Israel’s proportional system is reliant on coalition building, and both parties fell well short of the 61 seats needed to command a majority in the 120-seat Knesset.
Both were then given 28-day periods to try and forge a workable coalition but failed, forcing President Reuven Rivlin to turn to parliament with his deadline for Wednesday.
New elections are deeply unpopular with the Israeli public, which has expressed mounting anger and frustration with the entire political class.
Both parties had been trying to convince Avigdor Lieberman, a crucial kingmaker, to join their blocs.
But the former nightclub bouncer, whose secular nationalist Yisrael Beitenu party holds the balance of power, has refused.
Kann Radio reported Tuesday that Netanyahu had abandoned hopes of earning Lieberman’s endorsement.
Lieberman pointed out that Likud and Blue and White wouldn’t need his support if they could agree to work together.
“If during the next 24 hours a government is not formed it will be solely because the leaders of the two big parties — Likud and Blue and White — were not willing to set aside their egos,” he said on Facebook Tuesday.
“All the rest is lies and excuses.”
Netanyahu was indicted last month for bribery, breach of trust and fraud relating to three separate corruption cases.

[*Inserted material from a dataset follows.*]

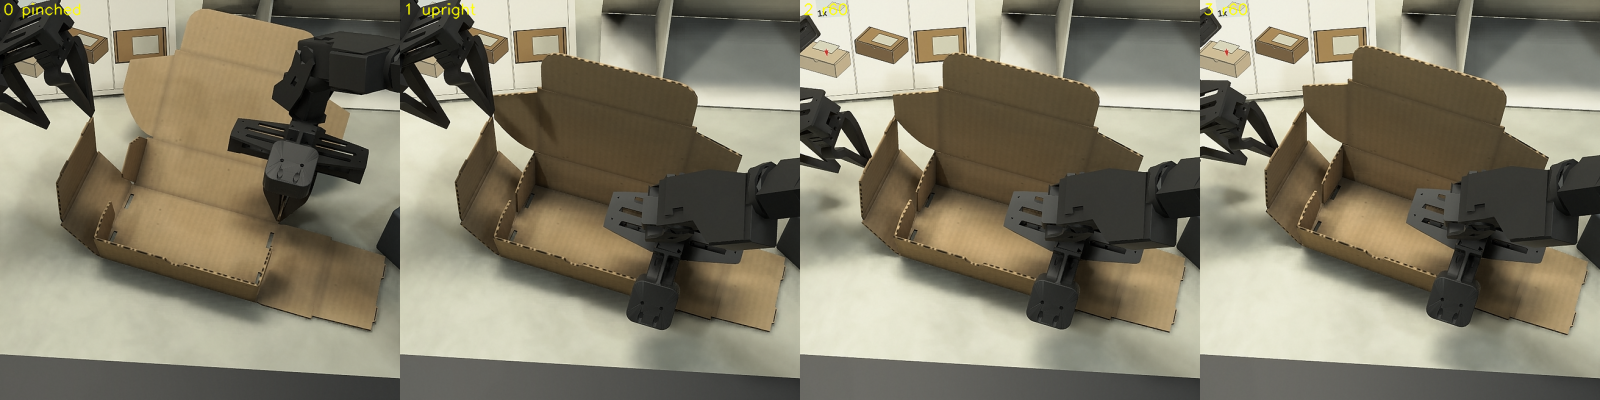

He strongly denies the allegations and accuses the media, police and prosecution of a witch-hunt.
No date has yet been set for the beginning of the proceedings and, under Israeli law, Netanyahu can remain in office despite an indictment.
He also faces a potential challenge from within his own Likud party.
To boost his support, Netanyahu has pushed his plan to annex a strategic part of the occupied West Bank, as well as signing a defense treaty with the United States.
He is a close ally of US President Donald Trump, who has taken a number of controversial steps in support of Netanyahu’s agenda.
Blue and White, meanwhile, pledged Monday to run with only one leader in the next election — Gantz.
Previously Yair Lapid, second in command in the coalition, was meant to alternate the premiership, but on Monday Lapid said: “We’ll all get behind Benny Gantz, our candidate for prime minister.”
Despite Netanyahu’s indictment, polls suggest that a third round of elections could still be neck and neck — prompting some Israelis to speculate about yet another electoral stalemate.
A commentary writer for the Israel Hayom newspaper suggested that “a fourth election is even now visible on the horizon sometime in early September 2020.”